Diet, weight, fitness and climate certainly all play a role in how much one sweats, how smelly it is, and one’s ability to smell others. While explanations involving ethnicity are fraught with danger, it is true that Northeast Asians have fewer of the apocrine sweat glands most associated with odor than average. Famous human behavioralist Desmond Morris (The Naked Woman, 2007) has argued that this makes them less susceptible to body odor. But while Northeast Asians on the whole may smell less than other groups, that does not mean that many individuals – particularly men – can relax about their personal hygiene.
That many do is probably at least partially due to a host of cultural and economic factors: for instance, during much of Korea’s recent history deodorant would have been considered a luxury that few needed and even fewer could afford; a notion that still lingers in the gifting of such basic items as spam and cooking oil for national holidays. Another is Korean men’s mandatory military service, a defining experience forcing youngsters to get used to going without many everyday basics.
On the other hand, given women’s physiological advantages and their dominance of the “smelly industries” worldwide, the very word “perfume” has feminine overtones to many Western male ears. It is reasonable to assume that “deodorant” has similar connotations for most Korean men. Yet looking at the popularity of kkotminam or “flower men” in Korea, challenging traditional notions of masculinity and spending more time and money on their appearance, deodorant manufacturers should be keen to tap into a whole new market.
Unfortunately the timing is bad: while “look at this strange side of the recession!”-type stories are in vogue at the moment, with everything from skirt lengths, alcohol and tobacco consumption, number of breast enlargement surgeries, lipstick sales, and even vasectomies variously being described as going up or down with the economy, experience from the financial crisis of 1997-98 suggests that sales of men’s cosmetics are about to drop. After four years of 10-20% growth from 1992, sales dropped 28.6% the next year, and ad spending by 37%.
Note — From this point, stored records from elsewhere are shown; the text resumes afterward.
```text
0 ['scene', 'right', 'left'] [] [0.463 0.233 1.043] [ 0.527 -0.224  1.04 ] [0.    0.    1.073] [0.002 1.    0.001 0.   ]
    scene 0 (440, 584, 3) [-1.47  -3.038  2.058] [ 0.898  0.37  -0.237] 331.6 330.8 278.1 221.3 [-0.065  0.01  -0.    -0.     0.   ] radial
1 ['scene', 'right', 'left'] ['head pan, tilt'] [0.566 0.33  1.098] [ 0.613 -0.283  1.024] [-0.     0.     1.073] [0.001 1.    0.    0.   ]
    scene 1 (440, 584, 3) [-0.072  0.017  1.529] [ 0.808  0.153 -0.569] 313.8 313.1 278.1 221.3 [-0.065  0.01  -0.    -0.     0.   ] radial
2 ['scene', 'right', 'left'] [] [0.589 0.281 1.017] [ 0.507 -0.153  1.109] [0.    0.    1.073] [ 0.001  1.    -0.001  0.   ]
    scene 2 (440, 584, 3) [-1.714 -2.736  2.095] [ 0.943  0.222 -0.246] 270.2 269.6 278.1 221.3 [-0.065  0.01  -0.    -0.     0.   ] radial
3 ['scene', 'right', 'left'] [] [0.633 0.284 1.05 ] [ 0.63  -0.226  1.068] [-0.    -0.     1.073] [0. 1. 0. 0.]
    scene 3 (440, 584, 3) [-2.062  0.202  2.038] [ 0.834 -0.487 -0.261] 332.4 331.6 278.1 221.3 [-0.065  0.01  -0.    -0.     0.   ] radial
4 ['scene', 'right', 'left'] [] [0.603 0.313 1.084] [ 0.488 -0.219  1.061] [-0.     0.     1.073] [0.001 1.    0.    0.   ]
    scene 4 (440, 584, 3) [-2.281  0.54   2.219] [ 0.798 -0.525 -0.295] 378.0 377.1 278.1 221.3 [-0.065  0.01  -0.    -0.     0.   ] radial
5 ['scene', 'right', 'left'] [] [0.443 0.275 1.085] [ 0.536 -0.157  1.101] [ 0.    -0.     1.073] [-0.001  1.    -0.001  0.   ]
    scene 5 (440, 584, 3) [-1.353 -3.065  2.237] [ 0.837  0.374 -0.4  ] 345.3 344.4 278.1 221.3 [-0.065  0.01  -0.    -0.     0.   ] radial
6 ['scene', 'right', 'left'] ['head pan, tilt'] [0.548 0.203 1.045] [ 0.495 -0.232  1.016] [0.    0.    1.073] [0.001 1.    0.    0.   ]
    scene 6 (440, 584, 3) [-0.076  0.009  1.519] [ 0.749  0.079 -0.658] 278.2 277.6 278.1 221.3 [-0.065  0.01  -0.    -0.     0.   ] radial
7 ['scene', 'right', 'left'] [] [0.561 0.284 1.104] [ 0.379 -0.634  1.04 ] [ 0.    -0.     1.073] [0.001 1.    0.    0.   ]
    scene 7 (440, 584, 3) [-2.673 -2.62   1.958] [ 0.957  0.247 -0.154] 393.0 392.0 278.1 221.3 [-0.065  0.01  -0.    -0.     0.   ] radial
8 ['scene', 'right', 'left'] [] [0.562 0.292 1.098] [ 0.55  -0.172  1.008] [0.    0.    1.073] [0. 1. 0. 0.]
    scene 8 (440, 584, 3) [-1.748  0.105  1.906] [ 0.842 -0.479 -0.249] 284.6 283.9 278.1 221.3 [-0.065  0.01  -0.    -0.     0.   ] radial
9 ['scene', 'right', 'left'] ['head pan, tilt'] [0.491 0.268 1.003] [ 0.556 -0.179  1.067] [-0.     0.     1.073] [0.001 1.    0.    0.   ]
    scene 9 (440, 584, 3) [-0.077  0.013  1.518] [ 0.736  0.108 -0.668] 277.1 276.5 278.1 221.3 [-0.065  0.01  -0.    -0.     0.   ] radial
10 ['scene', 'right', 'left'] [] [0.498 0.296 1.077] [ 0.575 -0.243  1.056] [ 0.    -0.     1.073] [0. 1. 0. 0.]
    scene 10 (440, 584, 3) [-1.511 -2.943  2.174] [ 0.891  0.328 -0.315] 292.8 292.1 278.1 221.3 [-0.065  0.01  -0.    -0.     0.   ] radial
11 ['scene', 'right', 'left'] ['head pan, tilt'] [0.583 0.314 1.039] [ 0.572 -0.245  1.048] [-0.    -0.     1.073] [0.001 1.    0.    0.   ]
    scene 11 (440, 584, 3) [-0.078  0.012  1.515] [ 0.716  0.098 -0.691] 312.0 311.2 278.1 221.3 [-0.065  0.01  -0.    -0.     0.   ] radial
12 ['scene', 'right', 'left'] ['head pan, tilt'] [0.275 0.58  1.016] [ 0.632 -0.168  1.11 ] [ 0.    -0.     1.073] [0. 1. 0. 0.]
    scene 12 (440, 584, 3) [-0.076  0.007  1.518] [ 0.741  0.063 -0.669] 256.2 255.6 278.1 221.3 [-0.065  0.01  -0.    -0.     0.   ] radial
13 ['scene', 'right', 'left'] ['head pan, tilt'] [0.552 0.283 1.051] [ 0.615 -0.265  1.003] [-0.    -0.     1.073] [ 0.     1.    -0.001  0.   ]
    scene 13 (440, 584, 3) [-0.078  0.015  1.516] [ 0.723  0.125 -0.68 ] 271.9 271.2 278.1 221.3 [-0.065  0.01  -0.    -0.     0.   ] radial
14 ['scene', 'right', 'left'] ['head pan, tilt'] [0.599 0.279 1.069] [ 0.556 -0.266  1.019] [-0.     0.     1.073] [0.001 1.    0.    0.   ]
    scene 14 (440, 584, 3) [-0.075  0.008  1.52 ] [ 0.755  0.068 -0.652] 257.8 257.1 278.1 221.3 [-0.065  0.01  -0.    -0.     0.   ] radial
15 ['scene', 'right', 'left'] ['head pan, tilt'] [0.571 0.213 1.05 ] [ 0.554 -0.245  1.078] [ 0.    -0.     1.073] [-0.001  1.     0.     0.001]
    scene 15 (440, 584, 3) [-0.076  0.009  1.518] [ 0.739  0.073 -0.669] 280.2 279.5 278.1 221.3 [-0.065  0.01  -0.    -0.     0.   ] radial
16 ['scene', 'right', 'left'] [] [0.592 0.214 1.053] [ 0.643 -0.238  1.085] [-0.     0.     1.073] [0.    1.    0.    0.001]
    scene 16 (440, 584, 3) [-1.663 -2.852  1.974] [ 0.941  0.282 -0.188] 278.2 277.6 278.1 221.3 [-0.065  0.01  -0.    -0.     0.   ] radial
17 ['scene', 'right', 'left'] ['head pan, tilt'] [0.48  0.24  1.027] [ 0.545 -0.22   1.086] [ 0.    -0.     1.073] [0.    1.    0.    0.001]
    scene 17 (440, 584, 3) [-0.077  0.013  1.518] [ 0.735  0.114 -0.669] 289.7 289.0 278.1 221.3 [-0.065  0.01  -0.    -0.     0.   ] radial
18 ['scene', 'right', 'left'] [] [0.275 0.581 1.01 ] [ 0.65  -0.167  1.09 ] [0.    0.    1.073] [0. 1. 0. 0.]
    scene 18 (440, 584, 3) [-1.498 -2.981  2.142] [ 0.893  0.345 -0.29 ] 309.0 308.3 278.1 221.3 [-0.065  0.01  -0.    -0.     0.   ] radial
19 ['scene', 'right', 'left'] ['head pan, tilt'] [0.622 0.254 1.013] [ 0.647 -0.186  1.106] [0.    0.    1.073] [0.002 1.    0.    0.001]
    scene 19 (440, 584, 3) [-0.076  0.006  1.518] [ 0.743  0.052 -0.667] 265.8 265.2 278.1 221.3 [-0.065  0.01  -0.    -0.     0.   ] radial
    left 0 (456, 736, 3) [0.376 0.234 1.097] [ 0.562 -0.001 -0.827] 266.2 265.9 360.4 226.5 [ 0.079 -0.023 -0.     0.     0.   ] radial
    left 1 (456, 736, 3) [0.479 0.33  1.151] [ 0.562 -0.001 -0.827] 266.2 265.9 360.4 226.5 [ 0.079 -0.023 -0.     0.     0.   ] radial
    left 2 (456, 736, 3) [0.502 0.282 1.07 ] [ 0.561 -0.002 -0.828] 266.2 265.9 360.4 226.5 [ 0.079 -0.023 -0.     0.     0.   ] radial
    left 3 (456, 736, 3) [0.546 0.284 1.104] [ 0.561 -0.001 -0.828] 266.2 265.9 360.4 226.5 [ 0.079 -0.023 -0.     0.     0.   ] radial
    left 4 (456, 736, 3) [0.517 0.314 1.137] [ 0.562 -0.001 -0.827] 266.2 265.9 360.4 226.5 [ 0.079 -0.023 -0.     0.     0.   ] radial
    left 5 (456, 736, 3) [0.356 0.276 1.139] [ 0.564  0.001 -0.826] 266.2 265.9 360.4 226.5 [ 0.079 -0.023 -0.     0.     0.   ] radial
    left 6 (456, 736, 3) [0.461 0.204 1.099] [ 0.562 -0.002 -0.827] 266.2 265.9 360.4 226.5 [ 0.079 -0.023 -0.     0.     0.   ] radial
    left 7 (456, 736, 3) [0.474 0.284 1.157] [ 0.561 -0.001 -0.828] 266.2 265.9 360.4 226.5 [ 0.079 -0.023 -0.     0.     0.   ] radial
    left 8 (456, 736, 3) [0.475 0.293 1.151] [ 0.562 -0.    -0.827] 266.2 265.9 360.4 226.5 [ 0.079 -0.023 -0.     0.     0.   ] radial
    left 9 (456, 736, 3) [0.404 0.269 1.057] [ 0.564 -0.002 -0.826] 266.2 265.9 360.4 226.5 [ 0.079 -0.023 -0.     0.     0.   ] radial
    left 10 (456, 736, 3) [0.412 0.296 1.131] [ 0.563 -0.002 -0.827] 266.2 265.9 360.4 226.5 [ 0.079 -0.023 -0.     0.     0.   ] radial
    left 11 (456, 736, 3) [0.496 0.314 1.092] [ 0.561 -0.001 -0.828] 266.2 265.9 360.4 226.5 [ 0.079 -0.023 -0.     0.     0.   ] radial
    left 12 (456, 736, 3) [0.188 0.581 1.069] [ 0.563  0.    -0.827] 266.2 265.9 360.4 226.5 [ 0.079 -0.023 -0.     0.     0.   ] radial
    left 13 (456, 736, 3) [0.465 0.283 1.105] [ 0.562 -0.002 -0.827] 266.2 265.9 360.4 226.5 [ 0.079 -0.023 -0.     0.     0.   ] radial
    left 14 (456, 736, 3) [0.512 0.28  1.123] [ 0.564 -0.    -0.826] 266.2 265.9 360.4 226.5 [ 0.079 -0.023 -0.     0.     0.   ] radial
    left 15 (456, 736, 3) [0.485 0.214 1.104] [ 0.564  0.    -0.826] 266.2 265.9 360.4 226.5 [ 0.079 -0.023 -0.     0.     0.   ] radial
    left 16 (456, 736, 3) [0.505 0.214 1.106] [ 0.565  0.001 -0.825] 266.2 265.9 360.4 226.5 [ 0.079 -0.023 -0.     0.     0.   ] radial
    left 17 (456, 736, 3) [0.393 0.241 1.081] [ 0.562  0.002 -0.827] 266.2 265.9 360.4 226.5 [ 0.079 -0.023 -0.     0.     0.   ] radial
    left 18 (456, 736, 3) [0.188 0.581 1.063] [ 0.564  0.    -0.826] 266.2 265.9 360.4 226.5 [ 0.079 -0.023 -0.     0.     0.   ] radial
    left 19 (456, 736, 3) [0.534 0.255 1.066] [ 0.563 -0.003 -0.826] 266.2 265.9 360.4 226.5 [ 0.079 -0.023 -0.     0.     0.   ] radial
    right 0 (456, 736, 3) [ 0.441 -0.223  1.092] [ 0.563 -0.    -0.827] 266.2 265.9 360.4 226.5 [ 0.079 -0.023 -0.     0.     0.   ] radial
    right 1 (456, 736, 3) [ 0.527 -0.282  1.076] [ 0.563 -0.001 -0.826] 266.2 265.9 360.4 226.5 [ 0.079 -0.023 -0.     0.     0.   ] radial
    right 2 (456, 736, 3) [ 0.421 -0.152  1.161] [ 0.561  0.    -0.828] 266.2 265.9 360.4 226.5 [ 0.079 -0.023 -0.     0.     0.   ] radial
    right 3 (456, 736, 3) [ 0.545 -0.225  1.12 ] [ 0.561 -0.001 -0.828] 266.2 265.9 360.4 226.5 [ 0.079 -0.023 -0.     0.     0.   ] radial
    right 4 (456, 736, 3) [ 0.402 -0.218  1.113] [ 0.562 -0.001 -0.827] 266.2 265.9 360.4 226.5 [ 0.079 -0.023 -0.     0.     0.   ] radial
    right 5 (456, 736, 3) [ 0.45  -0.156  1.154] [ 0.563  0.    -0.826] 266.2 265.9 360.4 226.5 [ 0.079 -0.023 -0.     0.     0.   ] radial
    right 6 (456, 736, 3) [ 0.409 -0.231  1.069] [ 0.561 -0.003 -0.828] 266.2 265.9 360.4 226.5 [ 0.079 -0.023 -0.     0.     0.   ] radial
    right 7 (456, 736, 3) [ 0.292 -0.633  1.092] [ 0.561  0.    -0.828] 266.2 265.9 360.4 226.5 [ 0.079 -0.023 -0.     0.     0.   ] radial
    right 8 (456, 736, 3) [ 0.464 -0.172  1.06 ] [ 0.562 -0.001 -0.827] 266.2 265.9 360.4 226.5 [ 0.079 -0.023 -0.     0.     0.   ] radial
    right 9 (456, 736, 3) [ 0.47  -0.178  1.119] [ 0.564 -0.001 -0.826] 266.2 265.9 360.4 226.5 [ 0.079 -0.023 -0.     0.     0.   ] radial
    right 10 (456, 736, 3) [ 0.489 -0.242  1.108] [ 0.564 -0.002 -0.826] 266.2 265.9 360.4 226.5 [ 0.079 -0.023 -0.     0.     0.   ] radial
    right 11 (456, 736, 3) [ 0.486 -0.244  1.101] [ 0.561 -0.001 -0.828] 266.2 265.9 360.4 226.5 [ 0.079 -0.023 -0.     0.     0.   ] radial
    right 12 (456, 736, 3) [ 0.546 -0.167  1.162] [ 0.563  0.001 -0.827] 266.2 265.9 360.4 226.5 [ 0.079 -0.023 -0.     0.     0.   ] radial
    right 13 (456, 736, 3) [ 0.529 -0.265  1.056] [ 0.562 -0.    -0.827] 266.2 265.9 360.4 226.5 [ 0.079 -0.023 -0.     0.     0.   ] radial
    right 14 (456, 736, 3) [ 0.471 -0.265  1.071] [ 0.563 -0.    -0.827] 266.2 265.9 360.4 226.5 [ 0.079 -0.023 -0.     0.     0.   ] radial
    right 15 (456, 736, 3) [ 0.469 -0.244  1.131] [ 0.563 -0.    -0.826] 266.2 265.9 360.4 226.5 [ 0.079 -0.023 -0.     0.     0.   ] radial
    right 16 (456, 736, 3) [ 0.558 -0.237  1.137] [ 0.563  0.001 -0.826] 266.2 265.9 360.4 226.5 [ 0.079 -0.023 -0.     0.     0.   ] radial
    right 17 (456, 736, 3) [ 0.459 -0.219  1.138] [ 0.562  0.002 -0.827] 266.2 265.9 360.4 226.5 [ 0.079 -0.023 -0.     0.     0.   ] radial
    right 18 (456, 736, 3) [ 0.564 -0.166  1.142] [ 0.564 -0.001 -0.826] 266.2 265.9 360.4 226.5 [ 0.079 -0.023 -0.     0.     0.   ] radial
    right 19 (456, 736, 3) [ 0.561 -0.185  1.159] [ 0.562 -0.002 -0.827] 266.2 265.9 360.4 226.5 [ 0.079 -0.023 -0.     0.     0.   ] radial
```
Those last figures come from p. 125 of “The Trend of Creating Atypical Male Images in Heterosexist Korean Society” by Lim In-Sook, Korea Journal, Vol. 4 No. 4 Winter 2008, pp. 115-146, available online here. They put paid to any side-notions I had that flower men ideals for men partially came from the need to stand out in the suddenly very competitive job market after the Asian Financial Crisis (which just goes to show that women’s changing tastes probably had more to do with it!), but given their relative popularity now then that may not be what happens to sales of men’s cosmetics during this latest recession though.
When (if) things pick up though, forget about those Korean deodorant advertisements for women that emphasize mother figures and friendships. Expect those for men to associate the right deodorant with sexual success.
Another recent study from the International Journal of Cosmetic Science has demonstrated that how a deodorant makes a man feel is much more important than any changes to his scent. Lest that sound like exaggeration, researchers found that women looking at men through one-way mirrors rated those wearing certain deodorants more attractive than others, due simply to the confident swagger the act of wearing the deodorant had given them!